Productive forces of production are a social theoretical category that defines the living conditions of an entire population in a concrete historic moment, in relation to the material possibilities that are available. These possibilities depend on the level of scientific and technical development, i.e. the productivity (performance of labor). Therefore, the identification of the productive forces of production as productivity is completely erroneous, given that productivity is only a necessary condition for the development of productive forces but not a sufficient condition to reach the forces of production—.

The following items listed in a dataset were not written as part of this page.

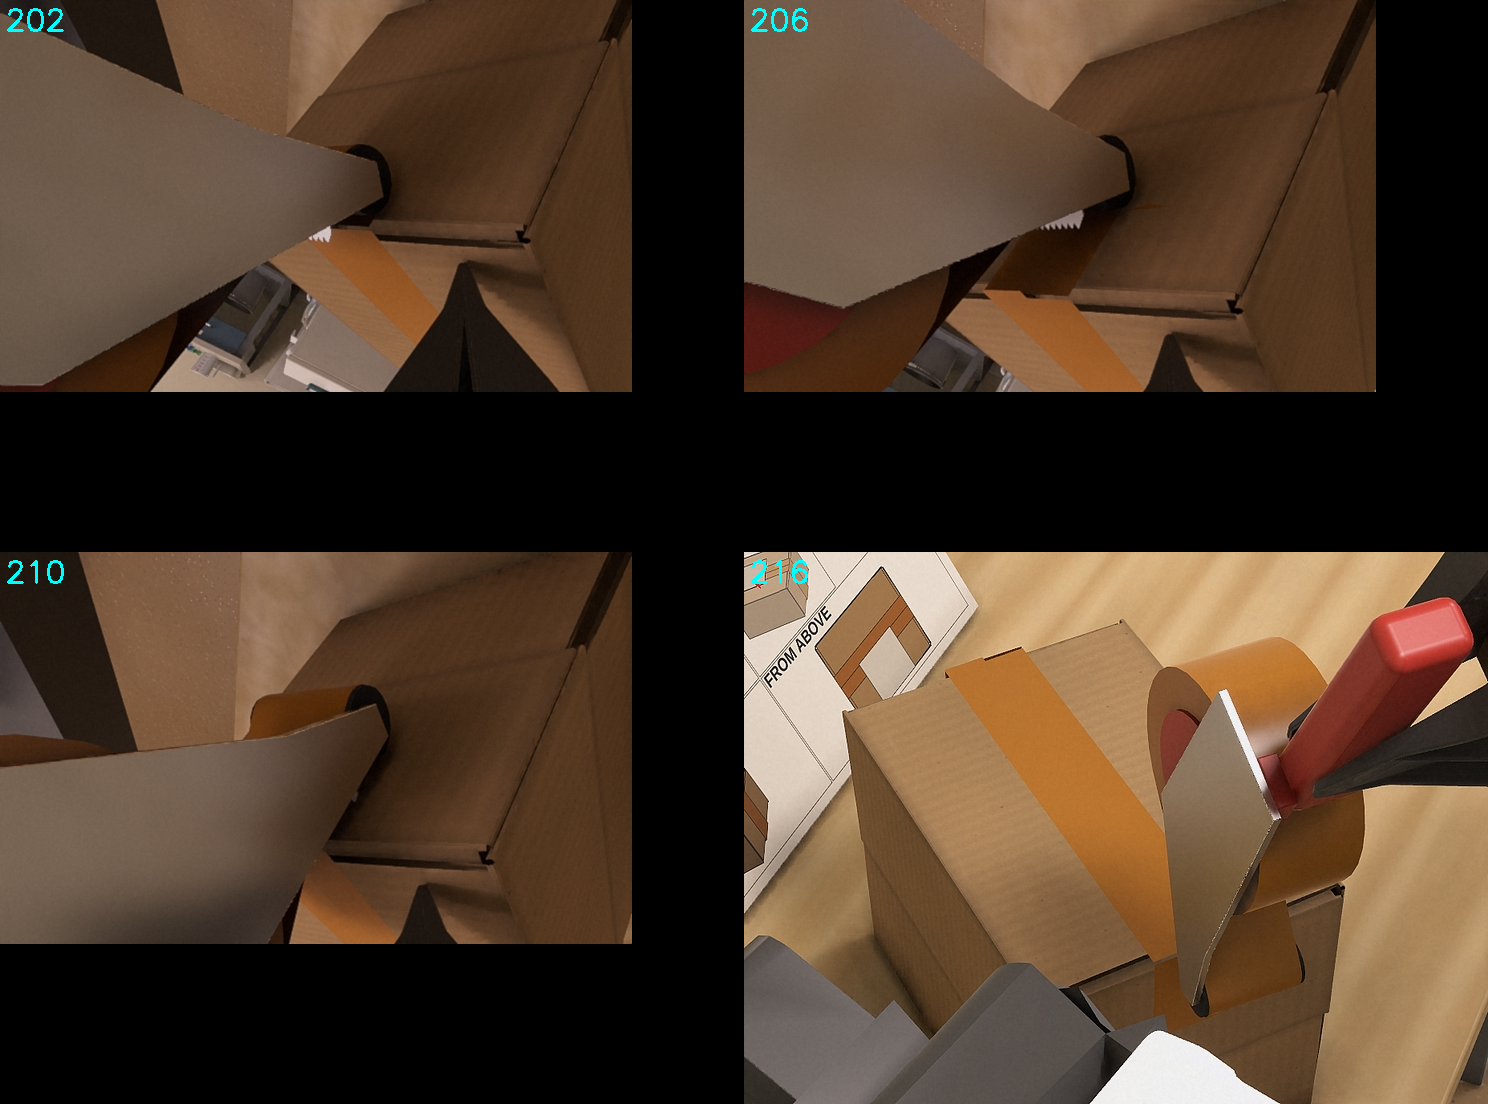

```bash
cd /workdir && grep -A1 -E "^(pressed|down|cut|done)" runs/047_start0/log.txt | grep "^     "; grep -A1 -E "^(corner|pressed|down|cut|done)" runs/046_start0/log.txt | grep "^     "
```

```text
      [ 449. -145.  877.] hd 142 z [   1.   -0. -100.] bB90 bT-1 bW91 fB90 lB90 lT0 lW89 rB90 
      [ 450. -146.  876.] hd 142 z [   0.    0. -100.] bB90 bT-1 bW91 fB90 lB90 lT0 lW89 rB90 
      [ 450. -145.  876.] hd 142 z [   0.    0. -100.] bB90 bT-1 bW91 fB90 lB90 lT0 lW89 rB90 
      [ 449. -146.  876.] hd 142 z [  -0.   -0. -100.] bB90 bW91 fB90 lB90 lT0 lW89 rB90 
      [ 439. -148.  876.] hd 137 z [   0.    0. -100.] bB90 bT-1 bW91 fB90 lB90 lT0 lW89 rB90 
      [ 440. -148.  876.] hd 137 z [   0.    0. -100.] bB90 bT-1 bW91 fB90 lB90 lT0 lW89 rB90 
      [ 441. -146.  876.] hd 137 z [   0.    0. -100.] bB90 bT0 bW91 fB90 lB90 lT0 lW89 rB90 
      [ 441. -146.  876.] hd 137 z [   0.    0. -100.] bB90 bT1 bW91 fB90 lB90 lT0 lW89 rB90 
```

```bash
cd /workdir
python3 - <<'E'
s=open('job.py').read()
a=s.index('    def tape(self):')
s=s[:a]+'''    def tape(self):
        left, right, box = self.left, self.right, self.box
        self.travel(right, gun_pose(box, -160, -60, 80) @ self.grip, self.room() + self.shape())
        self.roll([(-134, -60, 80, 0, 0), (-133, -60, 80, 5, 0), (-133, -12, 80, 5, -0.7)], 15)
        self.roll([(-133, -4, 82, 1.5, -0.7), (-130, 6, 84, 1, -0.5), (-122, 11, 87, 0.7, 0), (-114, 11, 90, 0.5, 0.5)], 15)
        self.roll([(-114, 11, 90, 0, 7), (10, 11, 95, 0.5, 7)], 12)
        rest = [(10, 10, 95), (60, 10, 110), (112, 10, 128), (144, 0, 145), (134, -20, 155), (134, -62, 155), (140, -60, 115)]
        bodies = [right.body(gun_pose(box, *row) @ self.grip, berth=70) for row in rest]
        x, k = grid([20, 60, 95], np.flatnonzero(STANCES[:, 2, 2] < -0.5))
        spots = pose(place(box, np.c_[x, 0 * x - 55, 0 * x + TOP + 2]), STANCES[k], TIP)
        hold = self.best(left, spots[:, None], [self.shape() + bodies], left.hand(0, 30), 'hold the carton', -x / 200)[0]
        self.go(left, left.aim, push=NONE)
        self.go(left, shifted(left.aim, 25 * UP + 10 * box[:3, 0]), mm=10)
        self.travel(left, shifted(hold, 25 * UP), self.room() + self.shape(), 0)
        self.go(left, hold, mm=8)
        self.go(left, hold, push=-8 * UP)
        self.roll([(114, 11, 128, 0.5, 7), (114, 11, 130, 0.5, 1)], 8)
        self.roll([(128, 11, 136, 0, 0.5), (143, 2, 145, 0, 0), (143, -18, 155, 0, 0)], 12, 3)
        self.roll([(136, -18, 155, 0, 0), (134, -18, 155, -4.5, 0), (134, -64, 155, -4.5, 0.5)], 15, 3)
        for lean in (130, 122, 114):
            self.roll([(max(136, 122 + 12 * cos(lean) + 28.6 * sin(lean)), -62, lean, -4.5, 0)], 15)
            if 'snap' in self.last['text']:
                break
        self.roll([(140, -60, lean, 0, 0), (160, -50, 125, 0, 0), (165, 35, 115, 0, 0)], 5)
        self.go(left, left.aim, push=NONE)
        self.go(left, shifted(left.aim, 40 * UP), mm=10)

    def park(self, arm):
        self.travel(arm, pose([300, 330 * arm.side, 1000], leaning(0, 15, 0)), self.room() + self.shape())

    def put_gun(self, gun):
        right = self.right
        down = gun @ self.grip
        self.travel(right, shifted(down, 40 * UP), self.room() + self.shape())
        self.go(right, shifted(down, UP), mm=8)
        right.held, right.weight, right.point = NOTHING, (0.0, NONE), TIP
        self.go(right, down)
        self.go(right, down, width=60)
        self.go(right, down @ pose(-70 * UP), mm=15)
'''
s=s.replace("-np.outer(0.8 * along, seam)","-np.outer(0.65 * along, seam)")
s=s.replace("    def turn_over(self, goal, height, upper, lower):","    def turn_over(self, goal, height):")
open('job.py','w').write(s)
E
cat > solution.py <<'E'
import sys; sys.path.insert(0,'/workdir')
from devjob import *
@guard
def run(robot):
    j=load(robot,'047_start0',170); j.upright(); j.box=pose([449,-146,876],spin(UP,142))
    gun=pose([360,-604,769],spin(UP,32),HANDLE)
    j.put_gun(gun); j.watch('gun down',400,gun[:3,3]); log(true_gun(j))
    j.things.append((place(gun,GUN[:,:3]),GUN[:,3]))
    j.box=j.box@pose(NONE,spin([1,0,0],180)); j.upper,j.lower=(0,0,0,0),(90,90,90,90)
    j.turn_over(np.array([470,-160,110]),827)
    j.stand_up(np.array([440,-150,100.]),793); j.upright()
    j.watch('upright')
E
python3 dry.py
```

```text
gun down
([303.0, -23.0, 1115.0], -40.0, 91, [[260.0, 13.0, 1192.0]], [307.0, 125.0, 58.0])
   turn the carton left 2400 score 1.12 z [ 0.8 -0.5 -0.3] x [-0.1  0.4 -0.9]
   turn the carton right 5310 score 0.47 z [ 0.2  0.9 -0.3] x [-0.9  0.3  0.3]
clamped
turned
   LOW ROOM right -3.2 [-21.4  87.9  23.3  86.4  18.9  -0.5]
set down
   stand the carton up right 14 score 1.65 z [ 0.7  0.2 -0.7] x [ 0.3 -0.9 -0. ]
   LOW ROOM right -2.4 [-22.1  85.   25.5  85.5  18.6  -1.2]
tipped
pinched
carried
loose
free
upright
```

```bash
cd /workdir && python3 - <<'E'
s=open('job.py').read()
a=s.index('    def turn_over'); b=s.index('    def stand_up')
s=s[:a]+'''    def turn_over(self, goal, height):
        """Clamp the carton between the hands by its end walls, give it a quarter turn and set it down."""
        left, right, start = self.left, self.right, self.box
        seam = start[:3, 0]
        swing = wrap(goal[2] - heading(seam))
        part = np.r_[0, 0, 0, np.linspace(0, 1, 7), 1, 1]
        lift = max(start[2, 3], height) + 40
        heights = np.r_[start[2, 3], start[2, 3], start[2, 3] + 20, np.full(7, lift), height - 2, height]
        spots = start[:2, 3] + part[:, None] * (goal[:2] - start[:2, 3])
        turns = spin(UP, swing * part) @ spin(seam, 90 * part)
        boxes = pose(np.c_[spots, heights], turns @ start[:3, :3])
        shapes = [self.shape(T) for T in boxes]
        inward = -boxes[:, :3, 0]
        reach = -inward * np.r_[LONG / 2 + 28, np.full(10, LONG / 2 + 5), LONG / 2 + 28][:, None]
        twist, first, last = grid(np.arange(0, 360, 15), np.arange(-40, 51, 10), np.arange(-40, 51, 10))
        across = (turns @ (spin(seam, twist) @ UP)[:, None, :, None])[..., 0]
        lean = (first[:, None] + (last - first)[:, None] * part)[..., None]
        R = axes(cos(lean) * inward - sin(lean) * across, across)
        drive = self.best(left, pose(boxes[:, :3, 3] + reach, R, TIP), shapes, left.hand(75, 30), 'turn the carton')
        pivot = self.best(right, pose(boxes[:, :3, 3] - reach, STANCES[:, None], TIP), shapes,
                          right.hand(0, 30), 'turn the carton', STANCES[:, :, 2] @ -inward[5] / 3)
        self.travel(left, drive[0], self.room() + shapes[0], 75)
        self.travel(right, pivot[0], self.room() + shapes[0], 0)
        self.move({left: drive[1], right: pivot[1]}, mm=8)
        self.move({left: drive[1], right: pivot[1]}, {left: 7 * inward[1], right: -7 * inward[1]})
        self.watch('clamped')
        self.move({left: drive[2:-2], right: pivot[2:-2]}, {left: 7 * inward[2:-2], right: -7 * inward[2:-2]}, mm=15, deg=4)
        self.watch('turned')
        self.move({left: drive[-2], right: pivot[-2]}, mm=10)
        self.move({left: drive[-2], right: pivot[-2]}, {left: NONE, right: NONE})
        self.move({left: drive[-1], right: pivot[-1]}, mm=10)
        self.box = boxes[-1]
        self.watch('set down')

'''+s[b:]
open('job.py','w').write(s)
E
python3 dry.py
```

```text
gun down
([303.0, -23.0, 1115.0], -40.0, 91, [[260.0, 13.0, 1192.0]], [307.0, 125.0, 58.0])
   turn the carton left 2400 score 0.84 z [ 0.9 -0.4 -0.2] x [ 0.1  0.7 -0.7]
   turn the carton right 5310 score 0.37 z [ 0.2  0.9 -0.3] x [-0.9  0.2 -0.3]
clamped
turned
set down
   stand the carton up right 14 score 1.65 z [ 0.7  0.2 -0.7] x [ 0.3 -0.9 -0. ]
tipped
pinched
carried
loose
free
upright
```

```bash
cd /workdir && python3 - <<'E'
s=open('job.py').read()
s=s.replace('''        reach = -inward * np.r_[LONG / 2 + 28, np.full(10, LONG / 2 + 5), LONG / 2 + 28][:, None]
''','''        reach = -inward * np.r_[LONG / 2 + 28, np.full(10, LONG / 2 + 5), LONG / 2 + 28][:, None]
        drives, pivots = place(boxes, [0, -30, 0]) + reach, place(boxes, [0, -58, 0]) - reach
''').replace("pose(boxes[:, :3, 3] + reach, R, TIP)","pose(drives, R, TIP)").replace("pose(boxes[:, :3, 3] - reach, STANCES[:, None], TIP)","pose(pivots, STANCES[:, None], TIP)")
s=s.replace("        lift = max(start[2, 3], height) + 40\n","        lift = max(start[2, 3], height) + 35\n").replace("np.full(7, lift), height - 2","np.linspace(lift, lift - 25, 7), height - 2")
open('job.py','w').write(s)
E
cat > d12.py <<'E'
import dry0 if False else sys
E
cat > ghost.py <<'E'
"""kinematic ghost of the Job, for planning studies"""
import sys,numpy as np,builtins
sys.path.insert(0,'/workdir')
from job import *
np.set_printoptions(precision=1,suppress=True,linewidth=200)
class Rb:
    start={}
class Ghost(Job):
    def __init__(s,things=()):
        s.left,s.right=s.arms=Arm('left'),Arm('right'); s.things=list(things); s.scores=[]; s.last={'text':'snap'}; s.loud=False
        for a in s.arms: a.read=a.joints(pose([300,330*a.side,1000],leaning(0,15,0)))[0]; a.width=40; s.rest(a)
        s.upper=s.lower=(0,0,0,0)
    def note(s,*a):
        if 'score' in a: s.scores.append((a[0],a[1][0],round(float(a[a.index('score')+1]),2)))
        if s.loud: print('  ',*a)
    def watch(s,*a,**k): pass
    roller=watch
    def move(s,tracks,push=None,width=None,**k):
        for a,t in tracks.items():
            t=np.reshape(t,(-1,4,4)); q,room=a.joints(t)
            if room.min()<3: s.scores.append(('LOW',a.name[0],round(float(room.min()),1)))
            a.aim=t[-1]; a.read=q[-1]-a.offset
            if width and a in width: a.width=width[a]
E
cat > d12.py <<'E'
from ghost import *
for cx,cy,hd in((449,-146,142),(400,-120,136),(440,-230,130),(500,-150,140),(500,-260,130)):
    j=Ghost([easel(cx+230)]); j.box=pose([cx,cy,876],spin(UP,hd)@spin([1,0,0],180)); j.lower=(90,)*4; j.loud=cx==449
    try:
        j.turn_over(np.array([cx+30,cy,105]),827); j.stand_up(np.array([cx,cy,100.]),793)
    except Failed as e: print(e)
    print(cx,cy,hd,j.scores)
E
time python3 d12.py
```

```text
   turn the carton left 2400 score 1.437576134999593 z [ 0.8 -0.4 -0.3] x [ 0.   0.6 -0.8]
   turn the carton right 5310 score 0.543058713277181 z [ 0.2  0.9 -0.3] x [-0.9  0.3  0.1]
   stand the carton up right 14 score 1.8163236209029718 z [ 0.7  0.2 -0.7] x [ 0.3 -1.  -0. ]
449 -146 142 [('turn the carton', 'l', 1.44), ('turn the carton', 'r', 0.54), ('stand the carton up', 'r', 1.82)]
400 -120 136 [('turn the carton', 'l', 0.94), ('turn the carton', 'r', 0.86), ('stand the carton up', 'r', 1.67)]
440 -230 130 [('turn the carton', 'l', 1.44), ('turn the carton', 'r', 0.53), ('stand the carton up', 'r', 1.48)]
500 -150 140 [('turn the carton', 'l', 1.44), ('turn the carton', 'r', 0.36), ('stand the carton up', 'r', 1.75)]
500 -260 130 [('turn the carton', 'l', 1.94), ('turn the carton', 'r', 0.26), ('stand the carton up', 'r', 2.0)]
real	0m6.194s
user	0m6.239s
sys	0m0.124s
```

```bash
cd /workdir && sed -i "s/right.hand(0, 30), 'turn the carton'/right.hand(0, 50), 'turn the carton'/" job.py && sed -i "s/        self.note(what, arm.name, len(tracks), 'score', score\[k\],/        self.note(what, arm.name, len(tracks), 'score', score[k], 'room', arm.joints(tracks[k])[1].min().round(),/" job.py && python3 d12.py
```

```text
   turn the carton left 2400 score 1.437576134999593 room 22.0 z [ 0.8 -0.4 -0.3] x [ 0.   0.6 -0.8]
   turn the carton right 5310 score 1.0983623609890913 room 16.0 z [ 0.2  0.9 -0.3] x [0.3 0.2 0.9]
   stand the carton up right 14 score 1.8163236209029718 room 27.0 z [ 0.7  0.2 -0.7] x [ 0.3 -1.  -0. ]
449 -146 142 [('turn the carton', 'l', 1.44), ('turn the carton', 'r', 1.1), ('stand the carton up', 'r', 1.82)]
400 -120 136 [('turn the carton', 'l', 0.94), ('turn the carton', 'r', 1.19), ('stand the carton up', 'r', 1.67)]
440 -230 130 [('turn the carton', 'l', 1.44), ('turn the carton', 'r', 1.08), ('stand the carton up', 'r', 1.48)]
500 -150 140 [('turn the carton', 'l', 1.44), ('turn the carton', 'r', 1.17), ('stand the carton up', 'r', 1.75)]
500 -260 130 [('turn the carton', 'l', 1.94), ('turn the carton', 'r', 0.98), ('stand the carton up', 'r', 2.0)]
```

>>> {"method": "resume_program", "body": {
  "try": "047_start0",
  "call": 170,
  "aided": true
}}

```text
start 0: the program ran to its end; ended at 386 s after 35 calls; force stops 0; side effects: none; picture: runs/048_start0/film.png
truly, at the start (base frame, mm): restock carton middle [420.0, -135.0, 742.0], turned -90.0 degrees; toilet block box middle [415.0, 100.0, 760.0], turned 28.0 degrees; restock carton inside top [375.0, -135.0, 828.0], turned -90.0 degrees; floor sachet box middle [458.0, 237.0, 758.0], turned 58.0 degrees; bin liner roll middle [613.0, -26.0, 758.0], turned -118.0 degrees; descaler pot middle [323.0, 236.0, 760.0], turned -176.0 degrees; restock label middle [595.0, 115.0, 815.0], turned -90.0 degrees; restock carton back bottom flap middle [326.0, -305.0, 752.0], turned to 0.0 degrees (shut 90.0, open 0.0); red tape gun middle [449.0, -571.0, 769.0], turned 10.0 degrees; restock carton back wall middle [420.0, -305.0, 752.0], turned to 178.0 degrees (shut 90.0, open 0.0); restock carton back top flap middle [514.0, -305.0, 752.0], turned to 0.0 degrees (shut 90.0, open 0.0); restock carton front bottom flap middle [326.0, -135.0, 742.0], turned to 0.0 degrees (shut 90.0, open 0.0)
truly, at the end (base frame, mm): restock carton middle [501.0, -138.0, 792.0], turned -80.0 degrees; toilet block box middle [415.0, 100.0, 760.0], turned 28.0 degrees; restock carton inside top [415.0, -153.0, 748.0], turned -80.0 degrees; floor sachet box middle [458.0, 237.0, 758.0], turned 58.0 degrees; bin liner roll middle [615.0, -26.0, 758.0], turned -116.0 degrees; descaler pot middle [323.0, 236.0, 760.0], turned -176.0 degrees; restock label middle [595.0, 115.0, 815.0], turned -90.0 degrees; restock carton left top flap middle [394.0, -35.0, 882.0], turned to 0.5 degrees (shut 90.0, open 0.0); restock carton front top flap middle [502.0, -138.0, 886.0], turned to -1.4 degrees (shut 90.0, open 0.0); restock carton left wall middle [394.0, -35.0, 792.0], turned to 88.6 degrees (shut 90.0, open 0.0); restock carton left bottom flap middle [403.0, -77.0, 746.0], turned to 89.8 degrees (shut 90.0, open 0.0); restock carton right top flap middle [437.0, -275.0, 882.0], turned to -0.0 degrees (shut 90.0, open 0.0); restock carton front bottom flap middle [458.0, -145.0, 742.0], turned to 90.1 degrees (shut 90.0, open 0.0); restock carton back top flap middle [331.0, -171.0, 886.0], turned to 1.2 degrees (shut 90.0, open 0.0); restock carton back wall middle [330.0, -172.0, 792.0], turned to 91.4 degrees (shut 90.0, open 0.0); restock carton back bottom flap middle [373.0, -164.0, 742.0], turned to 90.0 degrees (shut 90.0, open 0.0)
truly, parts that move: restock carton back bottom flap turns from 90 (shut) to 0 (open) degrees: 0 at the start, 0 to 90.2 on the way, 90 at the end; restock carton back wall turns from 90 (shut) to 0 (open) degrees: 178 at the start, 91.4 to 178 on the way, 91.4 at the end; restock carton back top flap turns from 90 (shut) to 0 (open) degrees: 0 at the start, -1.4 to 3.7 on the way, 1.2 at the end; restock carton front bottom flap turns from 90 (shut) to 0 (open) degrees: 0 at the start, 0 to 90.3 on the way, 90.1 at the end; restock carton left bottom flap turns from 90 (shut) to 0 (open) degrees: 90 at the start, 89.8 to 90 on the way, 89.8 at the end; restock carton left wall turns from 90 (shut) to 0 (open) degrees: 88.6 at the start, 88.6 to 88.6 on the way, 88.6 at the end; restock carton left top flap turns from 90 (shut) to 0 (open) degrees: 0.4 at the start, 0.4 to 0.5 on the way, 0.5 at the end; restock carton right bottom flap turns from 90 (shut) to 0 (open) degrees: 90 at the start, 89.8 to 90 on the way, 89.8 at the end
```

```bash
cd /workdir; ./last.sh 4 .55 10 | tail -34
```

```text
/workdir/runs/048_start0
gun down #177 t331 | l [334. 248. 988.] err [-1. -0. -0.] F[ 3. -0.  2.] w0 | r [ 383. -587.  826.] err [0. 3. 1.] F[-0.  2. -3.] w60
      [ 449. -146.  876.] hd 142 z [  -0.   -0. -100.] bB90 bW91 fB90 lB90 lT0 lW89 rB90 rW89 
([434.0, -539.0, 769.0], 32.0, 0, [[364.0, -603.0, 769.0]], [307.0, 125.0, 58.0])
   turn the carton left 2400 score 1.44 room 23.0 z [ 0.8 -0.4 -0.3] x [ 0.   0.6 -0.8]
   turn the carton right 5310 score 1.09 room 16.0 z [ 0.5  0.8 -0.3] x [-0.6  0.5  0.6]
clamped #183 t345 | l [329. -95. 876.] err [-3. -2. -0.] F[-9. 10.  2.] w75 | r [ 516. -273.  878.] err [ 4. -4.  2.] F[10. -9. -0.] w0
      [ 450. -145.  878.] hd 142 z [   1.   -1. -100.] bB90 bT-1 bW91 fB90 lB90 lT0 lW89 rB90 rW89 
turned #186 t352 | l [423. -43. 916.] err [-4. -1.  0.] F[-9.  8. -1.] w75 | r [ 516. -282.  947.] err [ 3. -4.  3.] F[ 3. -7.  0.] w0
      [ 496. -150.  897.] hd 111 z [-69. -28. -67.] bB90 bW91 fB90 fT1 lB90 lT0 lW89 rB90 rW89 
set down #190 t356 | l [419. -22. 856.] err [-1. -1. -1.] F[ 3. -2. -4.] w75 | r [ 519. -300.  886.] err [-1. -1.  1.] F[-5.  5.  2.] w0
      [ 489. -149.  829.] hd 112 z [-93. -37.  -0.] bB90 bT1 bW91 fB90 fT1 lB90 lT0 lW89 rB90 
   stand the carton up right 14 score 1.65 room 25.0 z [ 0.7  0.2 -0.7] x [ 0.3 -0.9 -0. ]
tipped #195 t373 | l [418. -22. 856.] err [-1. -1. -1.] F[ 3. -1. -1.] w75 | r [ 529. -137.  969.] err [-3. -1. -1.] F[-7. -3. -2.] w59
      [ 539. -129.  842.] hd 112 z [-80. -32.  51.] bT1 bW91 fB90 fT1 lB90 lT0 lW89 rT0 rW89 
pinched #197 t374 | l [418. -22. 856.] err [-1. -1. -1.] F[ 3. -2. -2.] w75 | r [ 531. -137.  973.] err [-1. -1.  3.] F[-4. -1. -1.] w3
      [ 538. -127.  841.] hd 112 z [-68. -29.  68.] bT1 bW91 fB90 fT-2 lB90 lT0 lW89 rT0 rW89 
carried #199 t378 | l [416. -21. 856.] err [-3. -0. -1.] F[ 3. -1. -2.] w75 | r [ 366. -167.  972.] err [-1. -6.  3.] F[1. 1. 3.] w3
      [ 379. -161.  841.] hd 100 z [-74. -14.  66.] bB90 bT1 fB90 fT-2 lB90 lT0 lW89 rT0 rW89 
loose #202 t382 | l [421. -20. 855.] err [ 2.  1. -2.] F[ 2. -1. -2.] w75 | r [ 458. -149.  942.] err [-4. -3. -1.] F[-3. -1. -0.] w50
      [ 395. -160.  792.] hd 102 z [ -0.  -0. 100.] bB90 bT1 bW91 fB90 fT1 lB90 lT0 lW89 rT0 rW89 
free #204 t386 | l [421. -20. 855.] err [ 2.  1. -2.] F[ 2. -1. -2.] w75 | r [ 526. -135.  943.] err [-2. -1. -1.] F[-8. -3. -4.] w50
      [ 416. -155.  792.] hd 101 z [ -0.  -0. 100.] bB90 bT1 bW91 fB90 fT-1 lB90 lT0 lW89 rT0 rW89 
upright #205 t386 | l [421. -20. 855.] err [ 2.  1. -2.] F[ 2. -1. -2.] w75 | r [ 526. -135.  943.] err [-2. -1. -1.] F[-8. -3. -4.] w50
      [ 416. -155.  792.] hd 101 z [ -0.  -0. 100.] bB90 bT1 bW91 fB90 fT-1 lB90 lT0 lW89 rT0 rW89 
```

Capitalism made possible an enormous development of the forces of production in its first historic period through primitive accumulation- ascendent capitalism- materialized in industrialization, urbanization, the great modes of transportation, and the creation of the working class. Of course, it was not nor could it had been an idyllic development nor could it had been so in the case of a classist society (it was based on the exploitation of labour and colonial pillaging, and the genocide of the indigenous populations of Africa, the Americas, etc.).
In capitalism’s highest and last historic stage- imperialism- since the start of the twentieth-century, there are more and more tensions related to the productive forces of production, as shown by crises and wars, until the point at which there are no new systematic developments of the forces of production under capitalism, but rather on the contrary, there is a growing systematization of capitalism’s destruction (particularly captured, in addition to wars and crises, in the devalorization of labour-power; also in the destruction of the natural environment).
The development of the productive forces of production is, in short, the control of nature by humanity materialized in the sustained betterment of the living conditions of the entire population. Therefore, the discourse around development and underdevelopment is about the development or lack of development of the productive forces of production.